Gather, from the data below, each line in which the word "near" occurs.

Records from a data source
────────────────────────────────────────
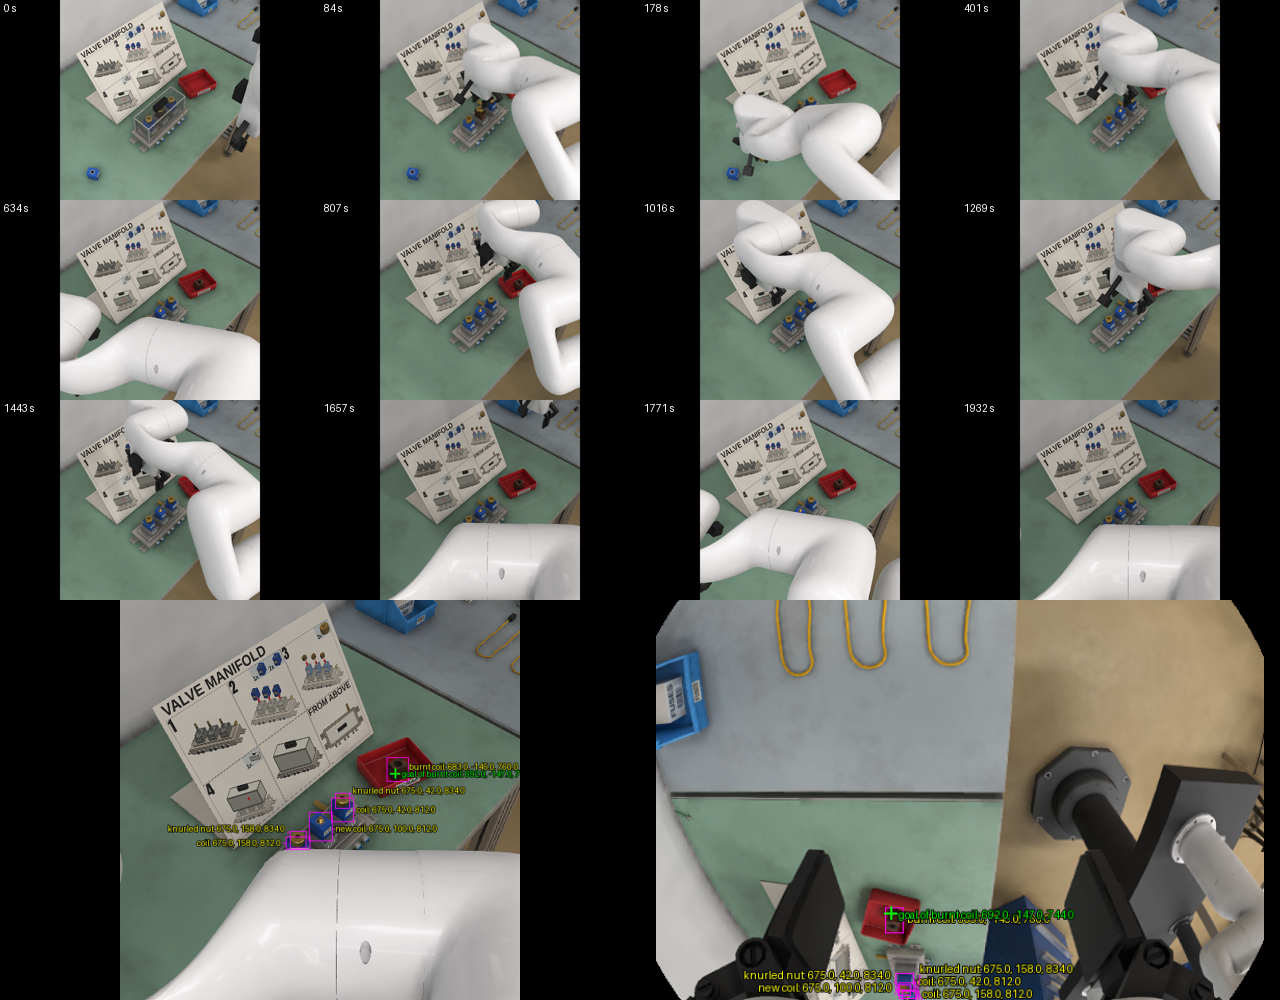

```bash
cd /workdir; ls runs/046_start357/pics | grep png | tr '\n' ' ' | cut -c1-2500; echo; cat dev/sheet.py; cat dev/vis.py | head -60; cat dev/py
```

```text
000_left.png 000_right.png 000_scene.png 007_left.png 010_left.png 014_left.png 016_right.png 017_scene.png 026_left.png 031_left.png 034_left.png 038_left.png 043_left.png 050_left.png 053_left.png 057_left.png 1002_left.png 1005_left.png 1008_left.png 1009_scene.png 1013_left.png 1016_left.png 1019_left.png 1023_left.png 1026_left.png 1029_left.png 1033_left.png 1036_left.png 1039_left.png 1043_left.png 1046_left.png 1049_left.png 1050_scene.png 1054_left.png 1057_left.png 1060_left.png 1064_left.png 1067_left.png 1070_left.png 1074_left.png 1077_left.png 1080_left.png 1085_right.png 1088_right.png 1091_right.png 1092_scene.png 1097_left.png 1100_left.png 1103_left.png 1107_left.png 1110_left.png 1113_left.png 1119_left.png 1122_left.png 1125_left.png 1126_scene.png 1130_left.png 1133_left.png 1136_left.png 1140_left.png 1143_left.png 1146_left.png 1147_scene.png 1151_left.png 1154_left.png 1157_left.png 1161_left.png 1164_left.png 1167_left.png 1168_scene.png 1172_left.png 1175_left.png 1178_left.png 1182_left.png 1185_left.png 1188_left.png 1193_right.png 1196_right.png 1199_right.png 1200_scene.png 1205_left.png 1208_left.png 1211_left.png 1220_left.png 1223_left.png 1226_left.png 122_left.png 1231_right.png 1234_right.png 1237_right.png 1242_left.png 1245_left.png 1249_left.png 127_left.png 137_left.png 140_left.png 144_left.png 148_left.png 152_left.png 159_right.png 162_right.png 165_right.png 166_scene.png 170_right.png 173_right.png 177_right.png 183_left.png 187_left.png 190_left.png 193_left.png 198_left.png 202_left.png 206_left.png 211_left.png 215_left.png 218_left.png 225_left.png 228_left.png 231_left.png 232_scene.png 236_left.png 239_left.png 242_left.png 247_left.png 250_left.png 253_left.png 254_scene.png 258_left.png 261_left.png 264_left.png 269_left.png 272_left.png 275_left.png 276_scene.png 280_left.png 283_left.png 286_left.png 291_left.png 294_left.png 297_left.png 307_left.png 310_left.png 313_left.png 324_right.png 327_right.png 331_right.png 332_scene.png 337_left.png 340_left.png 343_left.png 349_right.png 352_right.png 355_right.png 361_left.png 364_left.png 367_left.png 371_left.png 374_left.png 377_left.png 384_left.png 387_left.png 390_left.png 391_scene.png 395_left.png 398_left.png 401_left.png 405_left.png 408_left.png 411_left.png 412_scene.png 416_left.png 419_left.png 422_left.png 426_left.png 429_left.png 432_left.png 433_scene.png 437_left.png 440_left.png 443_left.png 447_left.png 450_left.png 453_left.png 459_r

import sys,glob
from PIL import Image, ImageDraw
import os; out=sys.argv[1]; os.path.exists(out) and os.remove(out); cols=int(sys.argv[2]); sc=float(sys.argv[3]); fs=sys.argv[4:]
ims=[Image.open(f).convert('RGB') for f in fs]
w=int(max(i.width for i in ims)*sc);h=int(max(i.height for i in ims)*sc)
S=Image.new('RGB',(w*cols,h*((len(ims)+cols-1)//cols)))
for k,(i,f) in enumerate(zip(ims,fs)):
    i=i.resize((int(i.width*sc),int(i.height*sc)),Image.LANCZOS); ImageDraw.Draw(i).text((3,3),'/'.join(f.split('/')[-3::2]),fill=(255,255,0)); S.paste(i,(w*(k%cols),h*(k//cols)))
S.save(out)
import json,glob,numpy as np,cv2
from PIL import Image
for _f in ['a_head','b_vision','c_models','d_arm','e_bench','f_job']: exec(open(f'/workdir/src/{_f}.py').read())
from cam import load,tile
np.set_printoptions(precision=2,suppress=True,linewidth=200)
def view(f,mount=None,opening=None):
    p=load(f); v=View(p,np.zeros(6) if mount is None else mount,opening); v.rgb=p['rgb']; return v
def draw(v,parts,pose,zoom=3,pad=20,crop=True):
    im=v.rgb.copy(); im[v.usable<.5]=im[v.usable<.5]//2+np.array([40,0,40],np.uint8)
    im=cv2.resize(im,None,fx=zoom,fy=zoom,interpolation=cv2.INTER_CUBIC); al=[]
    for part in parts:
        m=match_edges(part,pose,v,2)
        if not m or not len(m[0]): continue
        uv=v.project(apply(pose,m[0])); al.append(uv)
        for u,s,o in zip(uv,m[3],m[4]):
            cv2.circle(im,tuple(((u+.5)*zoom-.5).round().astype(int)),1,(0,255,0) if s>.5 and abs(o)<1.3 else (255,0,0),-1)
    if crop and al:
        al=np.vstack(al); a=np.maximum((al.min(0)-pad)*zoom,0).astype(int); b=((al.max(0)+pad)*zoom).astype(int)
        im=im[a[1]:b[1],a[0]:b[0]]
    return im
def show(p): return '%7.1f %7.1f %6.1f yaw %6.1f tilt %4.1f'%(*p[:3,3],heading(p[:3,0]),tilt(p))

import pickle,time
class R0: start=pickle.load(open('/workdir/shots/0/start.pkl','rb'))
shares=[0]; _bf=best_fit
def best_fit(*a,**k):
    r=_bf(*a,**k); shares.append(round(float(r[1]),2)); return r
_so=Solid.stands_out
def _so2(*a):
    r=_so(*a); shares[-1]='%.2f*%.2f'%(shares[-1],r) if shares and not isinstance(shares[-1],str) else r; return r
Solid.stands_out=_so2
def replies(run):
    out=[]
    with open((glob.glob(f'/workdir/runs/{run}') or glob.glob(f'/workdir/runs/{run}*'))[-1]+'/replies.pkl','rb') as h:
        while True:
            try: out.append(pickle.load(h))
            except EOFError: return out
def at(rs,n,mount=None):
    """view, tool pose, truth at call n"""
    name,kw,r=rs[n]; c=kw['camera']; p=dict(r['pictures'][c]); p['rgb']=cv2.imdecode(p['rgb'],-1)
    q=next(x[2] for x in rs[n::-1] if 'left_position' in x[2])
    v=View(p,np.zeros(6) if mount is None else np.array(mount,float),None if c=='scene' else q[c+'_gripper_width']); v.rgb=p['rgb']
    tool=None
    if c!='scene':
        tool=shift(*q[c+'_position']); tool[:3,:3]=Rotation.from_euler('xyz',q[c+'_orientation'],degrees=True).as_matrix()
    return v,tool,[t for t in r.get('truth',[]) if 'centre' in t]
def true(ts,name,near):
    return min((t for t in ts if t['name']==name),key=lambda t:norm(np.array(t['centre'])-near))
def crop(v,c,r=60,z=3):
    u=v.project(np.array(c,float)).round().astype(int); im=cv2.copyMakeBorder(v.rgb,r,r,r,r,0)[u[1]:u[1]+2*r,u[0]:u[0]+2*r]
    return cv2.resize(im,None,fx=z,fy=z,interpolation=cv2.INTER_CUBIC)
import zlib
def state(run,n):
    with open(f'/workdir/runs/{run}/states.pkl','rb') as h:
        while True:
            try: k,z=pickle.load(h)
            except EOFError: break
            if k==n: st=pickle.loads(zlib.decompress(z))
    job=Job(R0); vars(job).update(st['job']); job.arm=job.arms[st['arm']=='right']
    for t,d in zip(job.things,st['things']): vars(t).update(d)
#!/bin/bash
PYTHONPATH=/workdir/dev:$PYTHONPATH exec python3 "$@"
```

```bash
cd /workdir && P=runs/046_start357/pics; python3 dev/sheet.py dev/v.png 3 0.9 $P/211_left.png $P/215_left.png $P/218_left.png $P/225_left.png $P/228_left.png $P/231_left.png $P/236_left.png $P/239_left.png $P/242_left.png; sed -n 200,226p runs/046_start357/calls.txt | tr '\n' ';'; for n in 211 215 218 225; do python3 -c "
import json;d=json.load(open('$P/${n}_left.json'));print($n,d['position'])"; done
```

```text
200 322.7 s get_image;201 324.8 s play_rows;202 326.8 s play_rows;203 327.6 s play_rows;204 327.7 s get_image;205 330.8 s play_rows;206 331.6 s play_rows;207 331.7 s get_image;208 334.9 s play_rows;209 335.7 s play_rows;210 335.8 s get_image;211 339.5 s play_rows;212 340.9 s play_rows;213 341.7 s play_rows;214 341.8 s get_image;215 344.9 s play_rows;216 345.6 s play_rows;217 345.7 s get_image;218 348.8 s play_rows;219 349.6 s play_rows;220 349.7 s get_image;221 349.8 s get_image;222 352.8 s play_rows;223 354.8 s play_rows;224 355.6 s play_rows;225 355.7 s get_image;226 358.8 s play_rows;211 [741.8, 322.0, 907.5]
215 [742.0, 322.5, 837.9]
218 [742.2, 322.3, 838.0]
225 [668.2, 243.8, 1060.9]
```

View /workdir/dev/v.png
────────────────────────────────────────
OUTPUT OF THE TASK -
def true(ts,name,near):
    return min((t for t in ts if t['name']==name),key=lambda t:norm(np.array(t['centre'])-near))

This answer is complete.